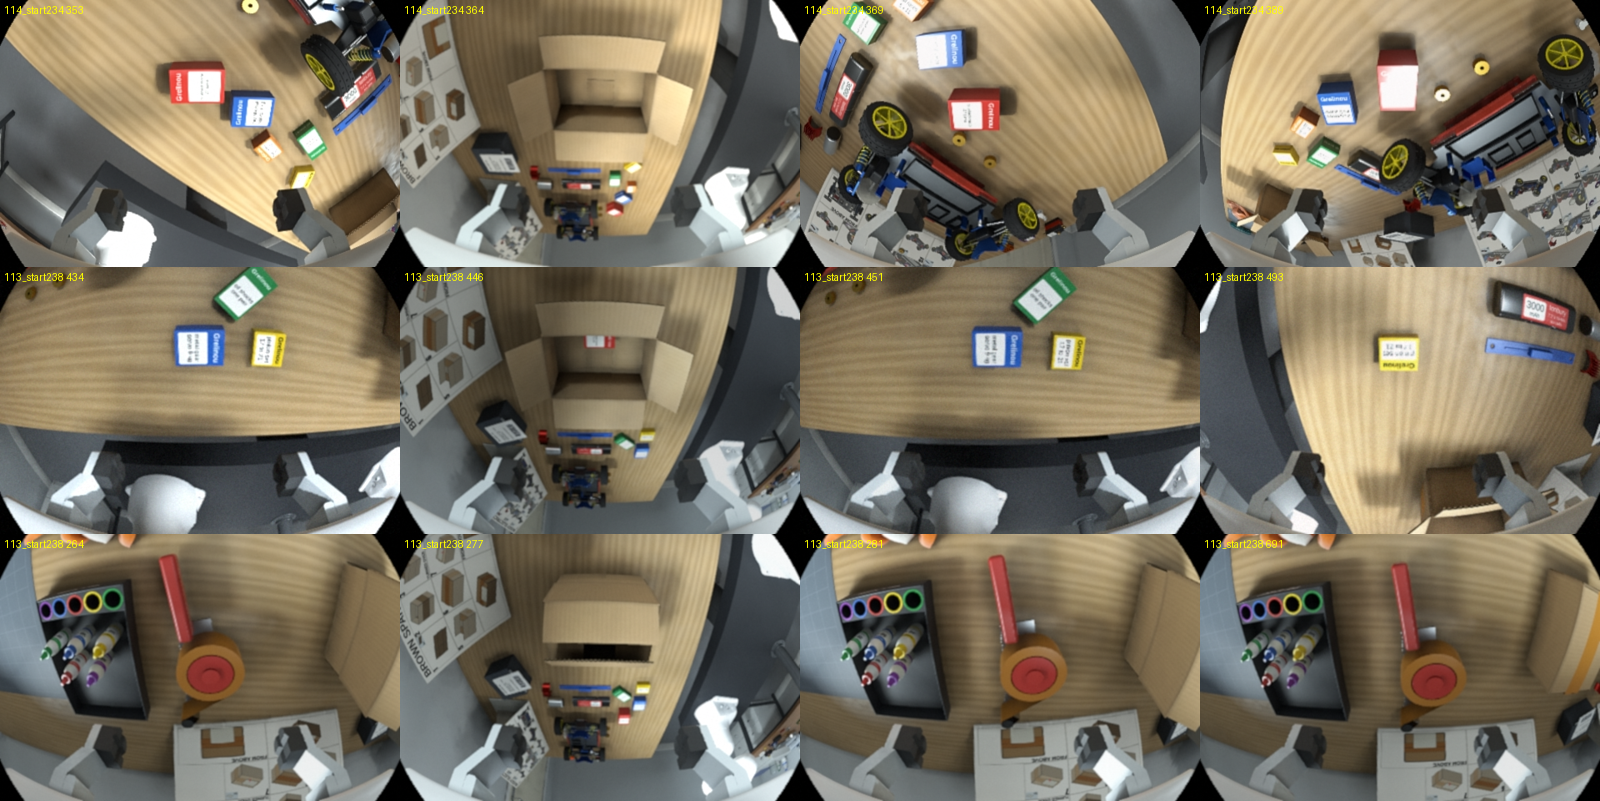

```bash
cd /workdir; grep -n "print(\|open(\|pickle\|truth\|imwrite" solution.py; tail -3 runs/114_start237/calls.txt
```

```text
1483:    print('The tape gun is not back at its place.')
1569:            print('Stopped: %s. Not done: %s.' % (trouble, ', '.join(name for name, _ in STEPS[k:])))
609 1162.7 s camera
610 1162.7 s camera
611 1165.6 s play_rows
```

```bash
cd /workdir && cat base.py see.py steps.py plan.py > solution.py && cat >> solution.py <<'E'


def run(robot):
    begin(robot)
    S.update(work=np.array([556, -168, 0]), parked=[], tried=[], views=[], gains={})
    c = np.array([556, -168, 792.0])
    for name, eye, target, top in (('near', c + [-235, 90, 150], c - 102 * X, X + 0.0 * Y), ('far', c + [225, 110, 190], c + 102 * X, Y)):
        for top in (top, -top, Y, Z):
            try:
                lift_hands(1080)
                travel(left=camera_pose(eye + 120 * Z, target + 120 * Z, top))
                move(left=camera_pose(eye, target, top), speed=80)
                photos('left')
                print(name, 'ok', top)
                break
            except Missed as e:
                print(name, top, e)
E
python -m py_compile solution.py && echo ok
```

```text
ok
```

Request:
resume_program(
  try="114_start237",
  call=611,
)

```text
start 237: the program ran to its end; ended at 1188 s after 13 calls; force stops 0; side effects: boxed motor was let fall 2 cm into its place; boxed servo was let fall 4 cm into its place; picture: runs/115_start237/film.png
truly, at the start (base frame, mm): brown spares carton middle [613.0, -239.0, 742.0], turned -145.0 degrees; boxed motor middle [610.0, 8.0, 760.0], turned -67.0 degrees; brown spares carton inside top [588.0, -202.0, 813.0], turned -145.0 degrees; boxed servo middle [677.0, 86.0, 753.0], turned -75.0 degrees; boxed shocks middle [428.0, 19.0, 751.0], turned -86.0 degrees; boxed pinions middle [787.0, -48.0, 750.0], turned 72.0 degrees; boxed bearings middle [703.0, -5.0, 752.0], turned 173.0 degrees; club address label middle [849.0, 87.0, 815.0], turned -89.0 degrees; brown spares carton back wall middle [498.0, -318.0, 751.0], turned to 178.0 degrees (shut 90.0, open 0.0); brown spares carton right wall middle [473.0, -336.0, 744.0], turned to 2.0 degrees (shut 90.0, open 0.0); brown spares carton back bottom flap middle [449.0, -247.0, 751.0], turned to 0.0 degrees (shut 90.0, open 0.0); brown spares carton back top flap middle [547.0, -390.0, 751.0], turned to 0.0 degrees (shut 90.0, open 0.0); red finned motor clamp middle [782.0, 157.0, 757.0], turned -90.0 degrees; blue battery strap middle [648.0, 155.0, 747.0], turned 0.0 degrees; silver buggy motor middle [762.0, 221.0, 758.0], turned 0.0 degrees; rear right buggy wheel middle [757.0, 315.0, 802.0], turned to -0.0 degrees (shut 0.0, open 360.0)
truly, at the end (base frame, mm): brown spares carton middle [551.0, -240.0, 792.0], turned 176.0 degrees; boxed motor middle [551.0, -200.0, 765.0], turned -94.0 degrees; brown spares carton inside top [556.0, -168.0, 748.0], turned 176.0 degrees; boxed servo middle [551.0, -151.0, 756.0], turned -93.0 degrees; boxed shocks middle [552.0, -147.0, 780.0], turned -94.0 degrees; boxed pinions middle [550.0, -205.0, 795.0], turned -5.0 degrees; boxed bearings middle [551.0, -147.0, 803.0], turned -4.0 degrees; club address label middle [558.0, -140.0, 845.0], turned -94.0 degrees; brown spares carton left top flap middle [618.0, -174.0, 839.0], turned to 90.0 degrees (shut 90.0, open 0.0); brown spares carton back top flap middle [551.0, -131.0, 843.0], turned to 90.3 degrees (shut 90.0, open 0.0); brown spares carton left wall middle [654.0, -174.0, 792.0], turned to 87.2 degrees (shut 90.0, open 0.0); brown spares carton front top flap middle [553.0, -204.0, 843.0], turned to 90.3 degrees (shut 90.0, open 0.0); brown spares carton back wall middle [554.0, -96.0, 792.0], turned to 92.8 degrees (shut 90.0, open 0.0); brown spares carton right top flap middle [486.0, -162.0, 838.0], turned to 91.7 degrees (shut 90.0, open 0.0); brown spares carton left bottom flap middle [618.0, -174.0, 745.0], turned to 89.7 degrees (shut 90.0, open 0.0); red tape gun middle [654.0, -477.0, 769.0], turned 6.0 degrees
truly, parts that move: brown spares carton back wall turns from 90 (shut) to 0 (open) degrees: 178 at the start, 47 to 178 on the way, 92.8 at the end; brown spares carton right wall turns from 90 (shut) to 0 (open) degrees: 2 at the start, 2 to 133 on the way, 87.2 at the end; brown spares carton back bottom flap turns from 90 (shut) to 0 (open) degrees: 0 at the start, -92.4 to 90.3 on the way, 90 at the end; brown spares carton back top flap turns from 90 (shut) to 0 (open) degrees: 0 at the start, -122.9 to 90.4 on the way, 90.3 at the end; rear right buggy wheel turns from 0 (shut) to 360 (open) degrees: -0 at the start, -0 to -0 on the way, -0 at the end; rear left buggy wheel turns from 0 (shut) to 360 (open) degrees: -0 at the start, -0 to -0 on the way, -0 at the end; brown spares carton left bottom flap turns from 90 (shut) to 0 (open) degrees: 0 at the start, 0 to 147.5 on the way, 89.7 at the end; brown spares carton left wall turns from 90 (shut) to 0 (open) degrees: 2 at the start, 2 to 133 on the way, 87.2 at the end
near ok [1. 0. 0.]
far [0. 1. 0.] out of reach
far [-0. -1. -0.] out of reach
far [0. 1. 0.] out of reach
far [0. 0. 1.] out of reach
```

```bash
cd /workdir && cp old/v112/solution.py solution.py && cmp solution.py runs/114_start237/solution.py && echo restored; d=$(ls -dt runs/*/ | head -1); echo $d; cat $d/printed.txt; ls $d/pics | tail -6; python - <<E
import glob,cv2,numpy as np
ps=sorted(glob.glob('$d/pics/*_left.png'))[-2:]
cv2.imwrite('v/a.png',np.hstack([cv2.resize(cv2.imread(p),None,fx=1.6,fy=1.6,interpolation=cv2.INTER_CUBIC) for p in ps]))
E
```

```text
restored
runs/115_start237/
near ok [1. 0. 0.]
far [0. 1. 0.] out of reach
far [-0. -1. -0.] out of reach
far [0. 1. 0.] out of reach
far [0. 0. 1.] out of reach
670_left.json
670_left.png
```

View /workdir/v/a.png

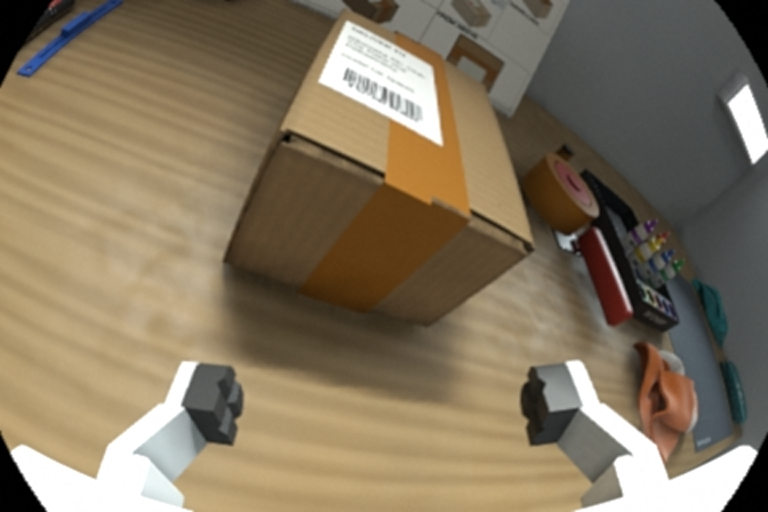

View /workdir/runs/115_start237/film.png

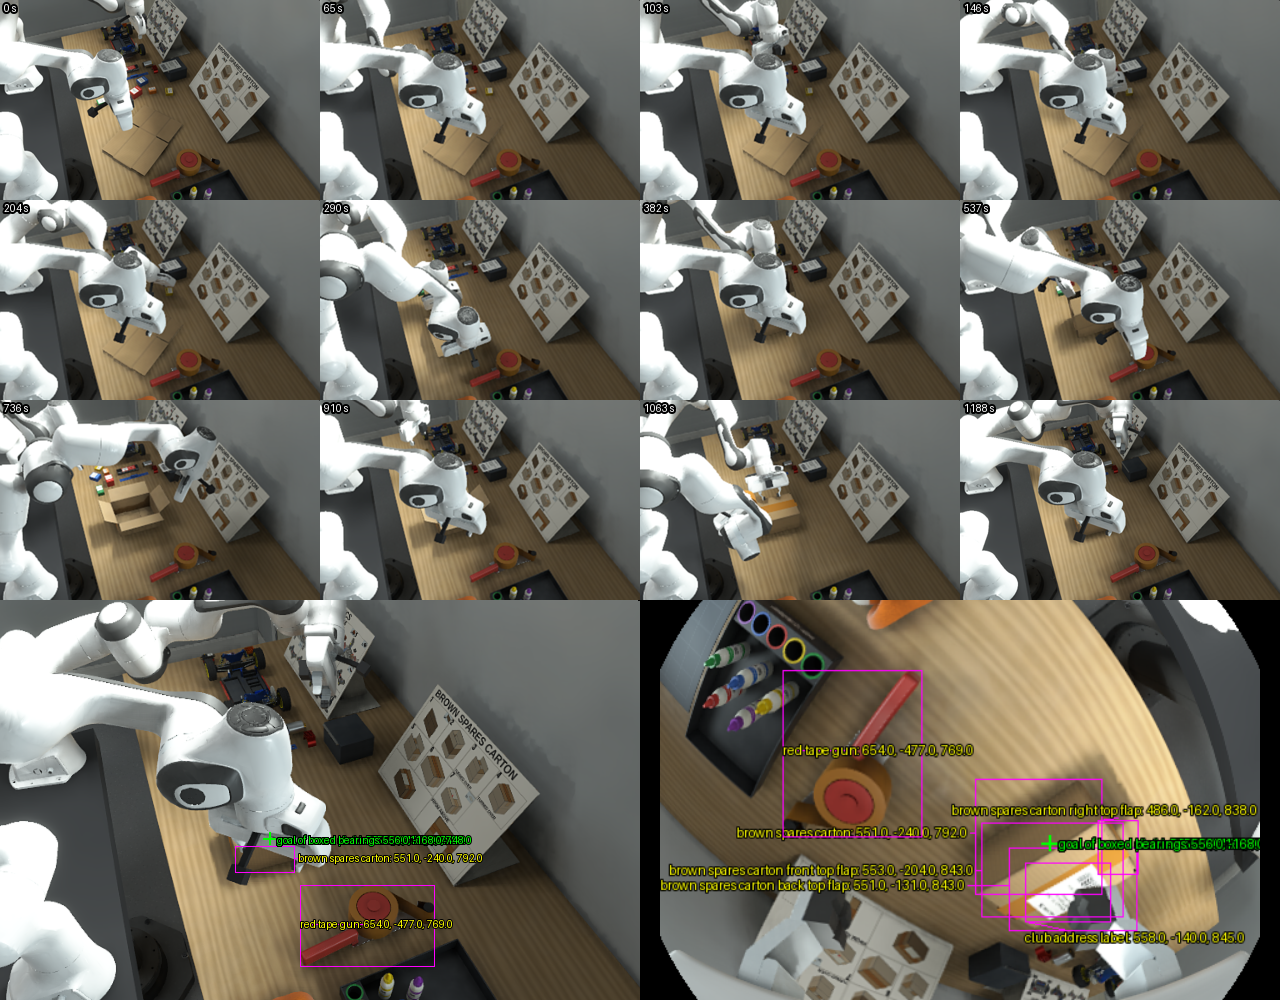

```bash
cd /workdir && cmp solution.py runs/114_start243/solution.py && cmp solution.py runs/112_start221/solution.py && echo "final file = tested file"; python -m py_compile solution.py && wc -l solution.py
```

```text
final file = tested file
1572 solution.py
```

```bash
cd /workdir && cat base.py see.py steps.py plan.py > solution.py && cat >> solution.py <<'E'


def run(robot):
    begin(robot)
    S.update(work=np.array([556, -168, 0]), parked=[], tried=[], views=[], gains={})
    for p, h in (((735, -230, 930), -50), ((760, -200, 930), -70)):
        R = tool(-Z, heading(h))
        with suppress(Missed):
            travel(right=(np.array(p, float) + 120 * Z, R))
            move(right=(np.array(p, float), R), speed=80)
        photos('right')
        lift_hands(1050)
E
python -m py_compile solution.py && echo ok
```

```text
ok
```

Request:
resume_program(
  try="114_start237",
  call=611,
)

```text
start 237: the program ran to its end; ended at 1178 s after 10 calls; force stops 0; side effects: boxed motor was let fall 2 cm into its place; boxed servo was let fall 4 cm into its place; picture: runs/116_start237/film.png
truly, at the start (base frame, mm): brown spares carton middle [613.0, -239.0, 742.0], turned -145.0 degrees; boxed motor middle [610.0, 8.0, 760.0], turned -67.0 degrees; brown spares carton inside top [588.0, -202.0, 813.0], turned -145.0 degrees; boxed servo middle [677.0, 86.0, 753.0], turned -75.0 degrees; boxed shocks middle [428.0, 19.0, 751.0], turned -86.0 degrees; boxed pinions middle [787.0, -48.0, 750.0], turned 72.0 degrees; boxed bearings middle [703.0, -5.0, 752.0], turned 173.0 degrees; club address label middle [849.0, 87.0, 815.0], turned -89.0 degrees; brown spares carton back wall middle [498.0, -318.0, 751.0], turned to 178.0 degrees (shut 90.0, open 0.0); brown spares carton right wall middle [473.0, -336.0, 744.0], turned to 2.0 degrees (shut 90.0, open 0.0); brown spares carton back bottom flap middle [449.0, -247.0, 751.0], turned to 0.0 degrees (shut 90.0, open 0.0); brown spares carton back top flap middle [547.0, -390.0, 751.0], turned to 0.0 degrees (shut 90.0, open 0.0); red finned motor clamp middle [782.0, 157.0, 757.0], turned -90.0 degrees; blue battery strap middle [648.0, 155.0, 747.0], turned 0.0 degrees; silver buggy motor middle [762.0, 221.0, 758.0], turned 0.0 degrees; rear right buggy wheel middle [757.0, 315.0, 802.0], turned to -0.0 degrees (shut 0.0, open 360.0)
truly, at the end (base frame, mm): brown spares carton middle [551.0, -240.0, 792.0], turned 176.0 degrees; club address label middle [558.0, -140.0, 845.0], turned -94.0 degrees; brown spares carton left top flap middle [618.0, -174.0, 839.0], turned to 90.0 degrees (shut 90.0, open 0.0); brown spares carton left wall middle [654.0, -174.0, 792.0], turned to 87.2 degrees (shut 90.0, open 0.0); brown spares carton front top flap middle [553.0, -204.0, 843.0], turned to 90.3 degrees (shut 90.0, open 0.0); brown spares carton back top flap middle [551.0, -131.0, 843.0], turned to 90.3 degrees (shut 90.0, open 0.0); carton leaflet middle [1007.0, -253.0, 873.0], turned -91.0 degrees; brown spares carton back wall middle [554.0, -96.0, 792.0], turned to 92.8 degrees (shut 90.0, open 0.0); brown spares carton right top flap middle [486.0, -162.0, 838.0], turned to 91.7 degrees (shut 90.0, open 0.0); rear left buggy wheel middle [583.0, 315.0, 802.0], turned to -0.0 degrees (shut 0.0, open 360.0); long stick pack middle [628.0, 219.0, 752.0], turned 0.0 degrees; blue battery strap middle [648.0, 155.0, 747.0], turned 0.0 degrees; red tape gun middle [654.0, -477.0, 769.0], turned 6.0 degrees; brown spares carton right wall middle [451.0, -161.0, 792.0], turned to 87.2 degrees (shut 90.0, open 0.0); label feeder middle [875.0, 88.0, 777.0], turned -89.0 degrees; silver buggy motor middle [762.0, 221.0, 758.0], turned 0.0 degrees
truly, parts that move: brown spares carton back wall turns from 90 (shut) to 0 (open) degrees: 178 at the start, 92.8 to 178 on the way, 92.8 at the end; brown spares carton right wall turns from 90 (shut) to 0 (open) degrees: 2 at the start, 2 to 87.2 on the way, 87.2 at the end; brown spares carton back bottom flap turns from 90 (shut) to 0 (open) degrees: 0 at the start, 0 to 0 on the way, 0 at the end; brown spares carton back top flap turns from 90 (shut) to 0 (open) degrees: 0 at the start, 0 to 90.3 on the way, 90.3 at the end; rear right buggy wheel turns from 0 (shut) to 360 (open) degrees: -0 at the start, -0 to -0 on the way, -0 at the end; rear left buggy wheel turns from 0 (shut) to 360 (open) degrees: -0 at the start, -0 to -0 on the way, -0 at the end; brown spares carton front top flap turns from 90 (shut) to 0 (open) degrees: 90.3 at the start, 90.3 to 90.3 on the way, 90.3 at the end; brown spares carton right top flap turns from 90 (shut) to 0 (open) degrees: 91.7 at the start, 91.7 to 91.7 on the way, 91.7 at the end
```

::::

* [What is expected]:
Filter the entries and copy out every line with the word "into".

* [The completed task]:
start 237: the program ran to its end; ended at 1188 s after 13 calls; force stops 0; side effects: boxed motor was let fall 2 cm into its place; boxed servo was let fall 4 cm into its place; picture: runs/115_start237/film.png
start 237: the program ran to its end; ended at 1178 s after 10 calls; force stops 0; side effects: boxed motor was let fall 2 cm into its place; boxed servo was let fall 4 cm into its place; picture: runs/116_start237/film.png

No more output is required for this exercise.